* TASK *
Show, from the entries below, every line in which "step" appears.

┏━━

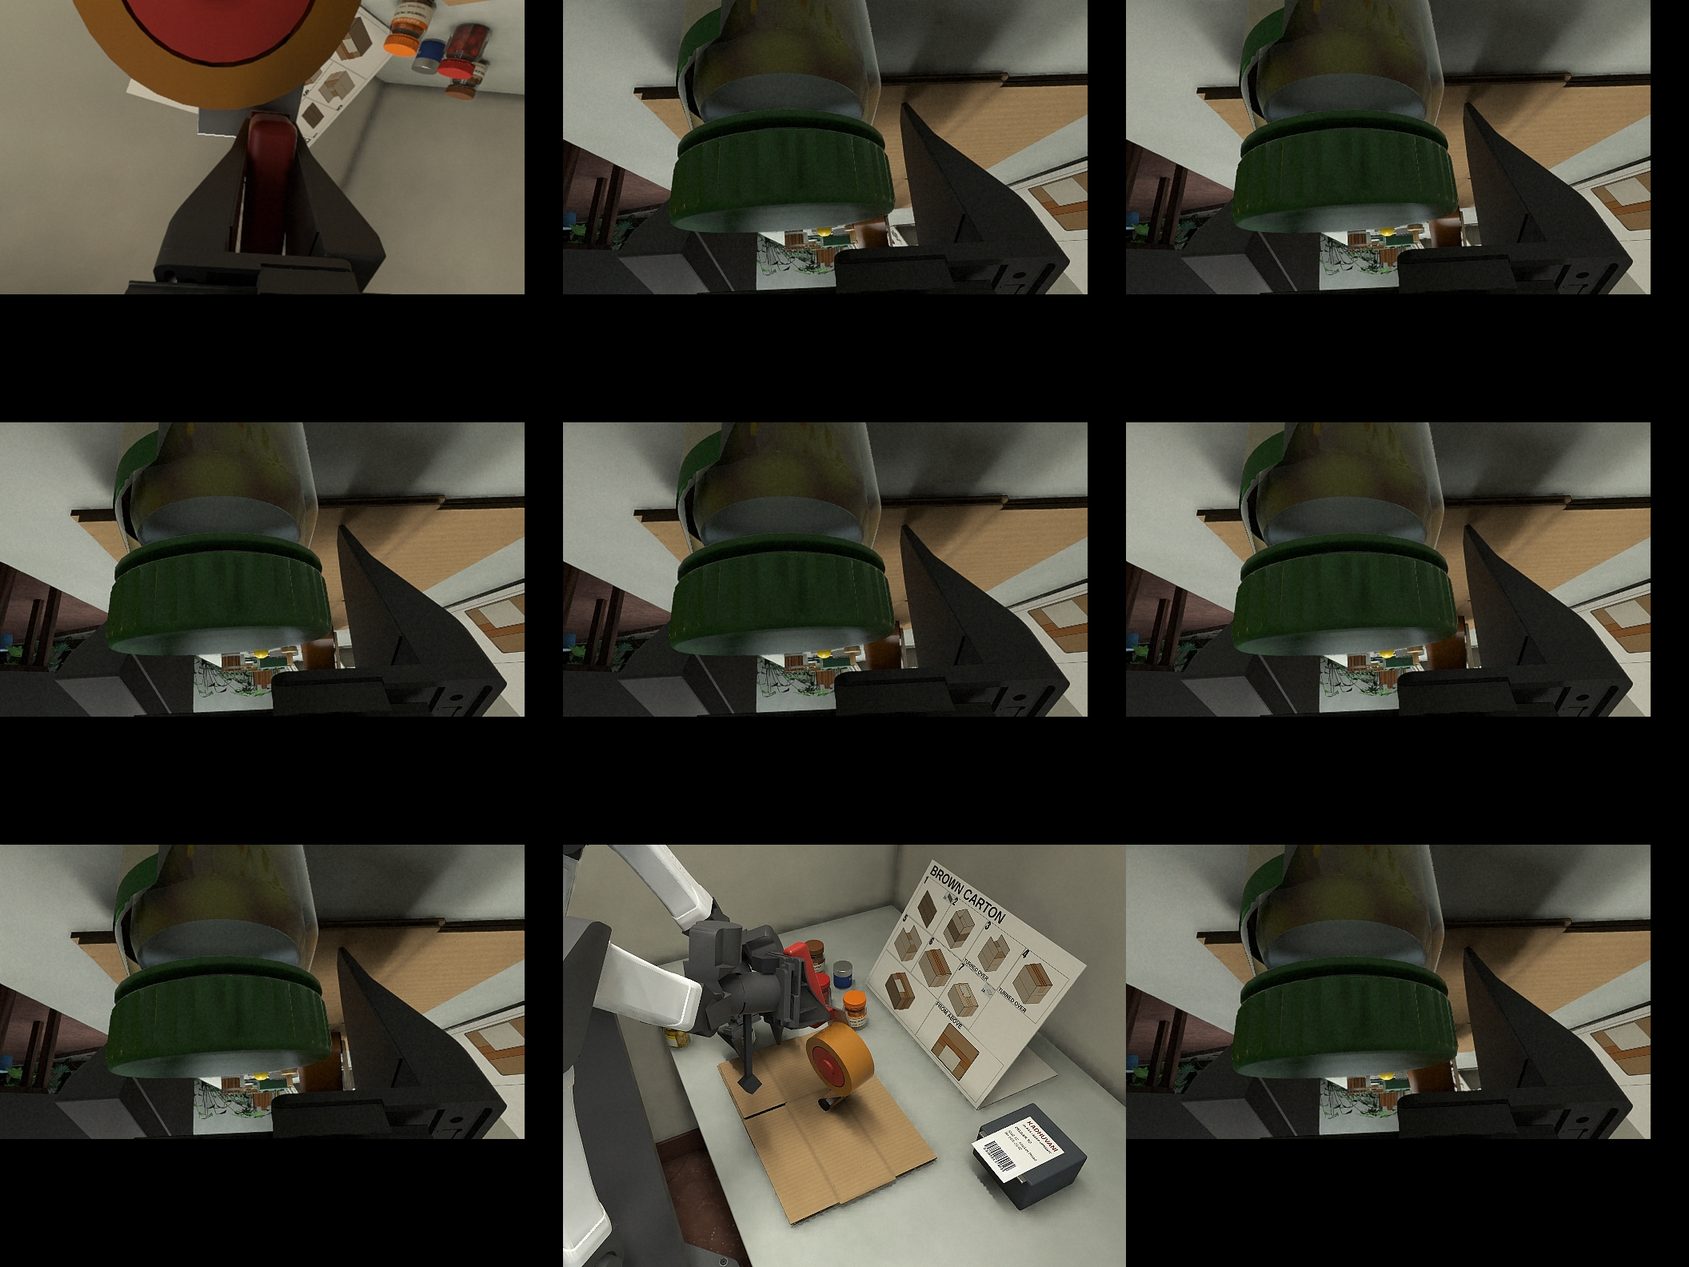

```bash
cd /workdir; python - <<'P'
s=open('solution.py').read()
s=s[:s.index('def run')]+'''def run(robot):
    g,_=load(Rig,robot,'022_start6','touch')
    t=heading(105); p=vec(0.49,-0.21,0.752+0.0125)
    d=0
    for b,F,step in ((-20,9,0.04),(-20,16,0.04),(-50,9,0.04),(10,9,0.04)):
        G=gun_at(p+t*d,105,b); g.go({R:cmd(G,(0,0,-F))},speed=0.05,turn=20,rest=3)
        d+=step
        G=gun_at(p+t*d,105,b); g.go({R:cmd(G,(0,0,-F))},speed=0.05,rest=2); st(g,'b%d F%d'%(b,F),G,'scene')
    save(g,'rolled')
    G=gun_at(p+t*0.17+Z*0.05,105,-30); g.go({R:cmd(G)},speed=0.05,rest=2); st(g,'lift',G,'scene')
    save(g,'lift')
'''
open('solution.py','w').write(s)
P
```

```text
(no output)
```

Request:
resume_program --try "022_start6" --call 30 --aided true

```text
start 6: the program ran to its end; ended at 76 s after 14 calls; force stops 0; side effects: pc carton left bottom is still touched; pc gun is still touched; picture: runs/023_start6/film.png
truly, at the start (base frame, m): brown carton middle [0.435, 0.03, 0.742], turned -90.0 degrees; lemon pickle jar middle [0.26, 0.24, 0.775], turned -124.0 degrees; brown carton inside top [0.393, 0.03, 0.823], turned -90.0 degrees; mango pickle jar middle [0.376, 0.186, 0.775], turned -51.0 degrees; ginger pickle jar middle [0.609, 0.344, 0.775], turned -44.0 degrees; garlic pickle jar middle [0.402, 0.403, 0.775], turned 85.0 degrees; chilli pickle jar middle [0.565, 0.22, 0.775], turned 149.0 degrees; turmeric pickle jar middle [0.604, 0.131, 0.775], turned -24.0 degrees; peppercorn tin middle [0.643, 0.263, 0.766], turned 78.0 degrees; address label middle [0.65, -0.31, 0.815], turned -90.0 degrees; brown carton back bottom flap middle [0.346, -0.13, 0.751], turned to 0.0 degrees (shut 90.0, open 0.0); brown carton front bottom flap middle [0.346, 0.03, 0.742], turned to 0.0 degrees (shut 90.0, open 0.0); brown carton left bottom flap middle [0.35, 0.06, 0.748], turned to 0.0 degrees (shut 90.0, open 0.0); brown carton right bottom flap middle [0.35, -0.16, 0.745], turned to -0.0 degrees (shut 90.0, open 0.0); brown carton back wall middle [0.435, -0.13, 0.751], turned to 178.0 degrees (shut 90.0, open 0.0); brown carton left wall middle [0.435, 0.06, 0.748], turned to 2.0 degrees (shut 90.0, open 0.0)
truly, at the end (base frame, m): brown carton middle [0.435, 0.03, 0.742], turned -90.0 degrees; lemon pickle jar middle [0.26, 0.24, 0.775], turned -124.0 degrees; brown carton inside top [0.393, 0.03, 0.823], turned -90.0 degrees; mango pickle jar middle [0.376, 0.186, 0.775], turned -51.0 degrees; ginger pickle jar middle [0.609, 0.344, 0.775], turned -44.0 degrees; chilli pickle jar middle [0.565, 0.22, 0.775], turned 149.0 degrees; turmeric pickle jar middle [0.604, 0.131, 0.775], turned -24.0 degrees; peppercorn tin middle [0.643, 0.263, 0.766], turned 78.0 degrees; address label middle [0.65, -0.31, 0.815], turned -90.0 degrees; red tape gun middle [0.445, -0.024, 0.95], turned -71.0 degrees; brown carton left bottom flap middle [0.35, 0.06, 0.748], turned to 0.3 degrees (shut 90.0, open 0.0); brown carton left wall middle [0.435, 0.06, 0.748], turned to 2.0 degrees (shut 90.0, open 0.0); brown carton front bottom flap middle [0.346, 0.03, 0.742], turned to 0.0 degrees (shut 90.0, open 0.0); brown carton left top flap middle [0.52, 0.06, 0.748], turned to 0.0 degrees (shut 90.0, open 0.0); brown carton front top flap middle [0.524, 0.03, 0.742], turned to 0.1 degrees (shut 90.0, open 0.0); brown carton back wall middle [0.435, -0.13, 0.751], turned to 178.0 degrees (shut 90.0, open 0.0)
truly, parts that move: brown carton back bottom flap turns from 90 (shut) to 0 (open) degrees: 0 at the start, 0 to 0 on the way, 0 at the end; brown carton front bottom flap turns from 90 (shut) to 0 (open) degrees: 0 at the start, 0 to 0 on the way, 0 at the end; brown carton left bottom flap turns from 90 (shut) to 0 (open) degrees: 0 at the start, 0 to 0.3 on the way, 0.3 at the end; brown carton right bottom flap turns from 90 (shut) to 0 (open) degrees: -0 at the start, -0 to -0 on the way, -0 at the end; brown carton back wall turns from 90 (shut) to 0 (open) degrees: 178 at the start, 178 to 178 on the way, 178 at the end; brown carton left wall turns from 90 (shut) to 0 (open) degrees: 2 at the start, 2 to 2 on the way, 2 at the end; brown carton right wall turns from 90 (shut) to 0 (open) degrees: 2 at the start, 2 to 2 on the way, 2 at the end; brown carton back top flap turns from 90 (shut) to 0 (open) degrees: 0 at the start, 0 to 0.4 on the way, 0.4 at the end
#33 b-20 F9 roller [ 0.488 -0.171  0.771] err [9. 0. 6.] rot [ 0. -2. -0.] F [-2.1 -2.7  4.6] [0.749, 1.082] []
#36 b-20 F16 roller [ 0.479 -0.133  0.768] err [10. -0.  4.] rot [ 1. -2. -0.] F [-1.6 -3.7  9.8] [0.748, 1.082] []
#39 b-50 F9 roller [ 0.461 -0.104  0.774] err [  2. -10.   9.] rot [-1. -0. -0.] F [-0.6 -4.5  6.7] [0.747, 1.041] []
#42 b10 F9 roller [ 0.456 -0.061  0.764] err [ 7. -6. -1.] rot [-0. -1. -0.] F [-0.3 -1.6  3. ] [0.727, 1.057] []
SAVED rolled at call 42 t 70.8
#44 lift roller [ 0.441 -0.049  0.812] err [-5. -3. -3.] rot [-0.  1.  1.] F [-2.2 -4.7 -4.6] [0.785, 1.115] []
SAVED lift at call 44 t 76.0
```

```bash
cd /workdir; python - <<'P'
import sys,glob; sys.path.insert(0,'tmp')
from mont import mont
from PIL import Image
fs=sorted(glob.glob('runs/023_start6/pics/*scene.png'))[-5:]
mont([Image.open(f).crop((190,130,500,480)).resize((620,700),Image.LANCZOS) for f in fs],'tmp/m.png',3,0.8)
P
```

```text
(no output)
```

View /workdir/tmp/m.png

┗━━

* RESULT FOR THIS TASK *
    for b,F,step in ((-20,9,0.04),(-20,16,0.04),(-50,9,0.04),(10,9,0.04)):
        d+=step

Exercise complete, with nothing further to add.